Keysar Trad is the founder of the Islamic Friendship Association of Australia and is the former president of the Australian Federation of Islamic Councils.

== Background ==
Trad was born in Lebanon and came to Australia at the age of thirteen under the Australian government's family reunion program. He met and married his wife, Hanifeh, when he was in his early twenties. They live in south-west Sydney and have nine children.

After a pilgrimage to Mecca in 1987, Trad decided to become a much stricter Muslim, rather than to follow the more liberal form of Islam that he observed around him in Lebanon and Australia. Trad began to take an active role at the Lakemba Mosque in Sydney shortly thereafter.

== Career ==
Trad is well known for his former role as an interpreter and spokesperson for Sheik Taj El-Din Hilaly.

He is also an author, having released several books.

After leaving the Lebanese Muslim Association, Trad founded his own organisation, the Islamic Friendship Association of Australia Inc (IFAA).

Following the actions of an Australian suicide bomber, who had killed at least five people and injured up to 90, Trad said, "I have always been opposed to suicide bombing. I'm opposed to any form of senseless taking of human life".

Trad has entertained the possibility of becoming a candidate for both the Labor Party and for the Liberal Party. Because of his background Senator Bernardi has raised concerns saying, "Mr Keysar Trad is wholly unsuitable to be a member of parliament".

In July 2016 Trad was elected President of the Australian Federation of Islamic Councils following the standing down of the previous President.

==Defamation case==
Around the time of the 2005 Cronulla riots, Sydney commercial radio station 2GB broadcast comments by Alan Jones and Jason Morrison on Lebanese Muslims in Sydney. In the aftermath of the Cronulla riots, a rally was held in Hyde Park on 18 December 2005 in the centre of Sydney, attended by some 5,000 people.
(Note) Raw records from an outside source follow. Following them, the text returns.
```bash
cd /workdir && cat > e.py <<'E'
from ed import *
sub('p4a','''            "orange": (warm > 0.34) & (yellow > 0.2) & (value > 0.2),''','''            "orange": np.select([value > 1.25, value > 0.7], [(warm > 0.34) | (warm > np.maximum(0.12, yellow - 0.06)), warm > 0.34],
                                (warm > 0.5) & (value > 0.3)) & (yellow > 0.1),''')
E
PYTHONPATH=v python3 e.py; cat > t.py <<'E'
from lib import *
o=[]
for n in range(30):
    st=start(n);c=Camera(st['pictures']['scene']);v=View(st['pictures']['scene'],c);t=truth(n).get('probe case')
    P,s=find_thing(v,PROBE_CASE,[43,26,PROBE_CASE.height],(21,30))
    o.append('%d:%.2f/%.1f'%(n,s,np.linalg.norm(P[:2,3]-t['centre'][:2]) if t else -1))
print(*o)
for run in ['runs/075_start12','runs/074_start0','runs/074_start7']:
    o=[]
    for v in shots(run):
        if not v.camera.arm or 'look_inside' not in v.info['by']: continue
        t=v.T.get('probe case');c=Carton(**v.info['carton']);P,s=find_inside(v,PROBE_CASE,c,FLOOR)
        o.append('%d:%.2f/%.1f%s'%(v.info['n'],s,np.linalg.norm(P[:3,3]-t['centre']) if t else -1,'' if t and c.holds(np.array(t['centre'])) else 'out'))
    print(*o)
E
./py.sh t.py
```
Keysar Trad attended the rally and spoke about "the suffering of Muslims in Australia" as a result of "predominantly one radio station" which the crowd identified as 2GB. The next day, 2GB ran an 11-minute broadcast with Jason Morrison that included a recording of the rally, as well as a talk back section.

Keysar Trad commenced legal proceedings against Harbour Radio, the operator of 2GB, for alleged defamation during the 11-minute broadcast on 19 December 2005. The plaintiff alleged eight defamatory imputations of comments made in the broadcast under the Defamation Act 1974, and Harbour Radio defended the comments under Sections 15 and 16 of the act which provide a legal defense if "imputation is a matter of substantial truth" and "either relates to a matter of public interest or is published under qualified privilege." Supreme Court justice Peter McClellan ruled against the plaintiff. The claim has gone to the High Court of Australia, and the New South Wales Court of Appeal.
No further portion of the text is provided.